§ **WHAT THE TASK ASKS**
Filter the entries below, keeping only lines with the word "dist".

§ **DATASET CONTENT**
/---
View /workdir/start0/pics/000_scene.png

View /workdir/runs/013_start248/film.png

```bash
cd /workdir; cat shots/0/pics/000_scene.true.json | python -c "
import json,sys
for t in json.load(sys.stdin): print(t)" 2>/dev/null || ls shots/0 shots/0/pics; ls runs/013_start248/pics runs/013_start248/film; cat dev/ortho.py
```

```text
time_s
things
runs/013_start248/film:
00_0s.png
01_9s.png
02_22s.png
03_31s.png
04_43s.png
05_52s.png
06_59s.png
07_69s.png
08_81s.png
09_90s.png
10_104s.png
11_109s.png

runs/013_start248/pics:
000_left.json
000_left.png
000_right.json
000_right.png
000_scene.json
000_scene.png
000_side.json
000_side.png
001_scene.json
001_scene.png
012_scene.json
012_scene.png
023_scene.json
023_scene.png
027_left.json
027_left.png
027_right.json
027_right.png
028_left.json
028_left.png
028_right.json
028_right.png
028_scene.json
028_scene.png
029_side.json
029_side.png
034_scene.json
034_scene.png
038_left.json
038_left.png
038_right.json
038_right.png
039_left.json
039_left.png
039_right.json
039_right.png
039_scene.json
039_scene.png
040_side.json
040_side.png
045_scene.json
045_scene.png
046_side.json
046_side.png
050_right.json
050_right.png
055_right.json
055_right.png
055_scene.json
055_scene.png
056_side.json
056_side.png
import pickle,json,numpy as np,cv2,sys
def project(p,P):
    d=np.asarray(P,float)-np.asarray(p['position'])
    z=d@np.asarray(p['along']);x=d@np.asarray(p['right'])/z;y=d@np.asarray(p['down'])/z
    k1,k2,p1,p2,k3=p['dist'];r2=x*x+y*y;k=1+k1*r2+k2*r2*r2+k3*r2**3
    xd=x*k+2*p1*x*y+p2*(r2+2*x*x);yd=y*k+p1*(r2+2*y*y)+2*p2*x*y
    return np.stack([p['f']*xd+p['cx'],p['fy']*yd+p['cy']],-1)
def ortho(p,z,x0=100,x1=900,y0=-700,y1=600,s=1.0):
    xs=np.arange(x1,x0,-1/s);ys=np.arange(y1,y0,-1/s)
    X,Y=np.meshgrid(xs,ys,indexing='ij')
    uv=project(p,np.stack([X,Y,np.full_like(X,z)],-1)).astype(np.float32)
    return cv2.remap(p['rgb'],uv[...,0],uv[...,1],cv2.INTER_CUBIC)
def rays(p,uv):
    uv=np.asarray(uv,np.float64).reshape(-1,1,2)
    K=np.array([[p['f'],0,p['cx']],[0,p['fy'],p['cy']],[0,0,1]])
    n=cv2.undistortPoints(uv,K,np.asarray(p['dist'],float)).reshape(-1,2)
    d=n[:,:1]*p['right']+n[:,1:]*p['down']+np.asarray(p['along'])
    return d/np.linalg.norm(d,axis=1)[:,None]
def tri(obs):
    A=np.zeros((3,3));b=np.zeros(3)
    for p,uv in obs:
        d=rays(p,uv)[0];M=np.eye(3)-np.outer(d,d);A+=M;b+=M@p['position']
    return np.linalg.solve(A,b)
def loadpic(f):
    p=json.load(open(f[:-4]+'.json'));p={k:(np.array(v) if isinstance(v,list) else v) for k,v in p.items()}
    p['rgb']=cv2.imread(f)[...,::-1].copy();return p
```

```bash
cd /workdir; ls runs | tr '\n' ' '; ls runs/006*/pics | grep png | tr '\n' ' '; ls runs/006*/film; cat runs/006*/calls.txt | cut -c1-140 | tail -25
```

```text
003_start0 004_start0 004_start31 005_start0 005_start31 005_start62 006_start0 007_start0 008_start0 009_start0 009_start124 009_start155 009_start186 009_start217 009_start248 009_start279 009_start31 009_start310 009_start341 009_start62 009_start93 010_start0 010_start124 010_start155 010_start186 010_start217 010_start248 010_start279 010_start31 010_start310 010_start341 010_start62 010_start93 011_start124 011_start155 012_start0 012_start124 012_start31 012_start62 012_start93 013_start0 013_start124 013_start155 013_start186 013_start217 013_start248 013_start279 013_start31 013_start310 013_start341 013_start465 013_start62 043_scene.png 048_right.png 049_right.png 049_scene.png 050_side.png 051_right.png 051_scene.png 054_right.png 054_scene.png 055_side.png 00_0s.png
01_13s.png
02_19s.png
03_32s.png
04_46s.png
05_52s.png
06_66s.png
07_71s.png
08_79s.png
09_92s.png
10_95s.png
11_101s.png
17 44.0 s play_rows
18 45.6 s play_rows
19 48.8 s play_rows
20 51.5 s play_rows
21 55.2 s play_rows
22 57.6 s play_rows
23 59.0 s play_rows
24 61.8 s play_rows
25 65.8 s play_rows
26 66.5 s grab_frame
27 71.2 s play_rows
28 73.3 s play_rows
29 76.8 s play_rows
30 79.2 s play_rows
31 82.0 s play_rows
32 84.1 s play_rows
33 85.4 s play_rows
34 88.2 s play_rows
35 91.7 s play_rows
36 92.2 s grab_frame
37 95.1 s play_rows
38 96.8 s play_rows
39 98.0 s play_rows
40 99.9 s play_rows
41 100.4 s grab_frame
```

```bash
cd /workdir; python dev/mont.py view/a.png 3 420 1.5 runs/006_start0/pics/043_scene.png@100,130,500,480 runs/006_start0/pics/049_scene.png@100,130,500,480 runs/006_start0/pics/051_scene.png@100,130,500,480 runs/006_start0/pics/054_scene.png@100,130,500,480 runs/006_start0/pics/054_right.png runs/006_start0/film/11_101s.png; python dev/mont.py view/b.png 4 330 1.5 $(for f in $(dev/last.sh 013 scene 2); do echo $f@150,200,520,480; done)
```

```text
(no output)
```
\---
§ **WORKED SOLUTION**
    k1,k2,p1,p2,k3=p['dist'];r2=x*x+y*y;k=1+k1*r2+k2*r2*r2+k3*r2**3
    n=cv2.undistortPoints(uv,K,np.asarray(p['dist'],float)).reshape(-1,2)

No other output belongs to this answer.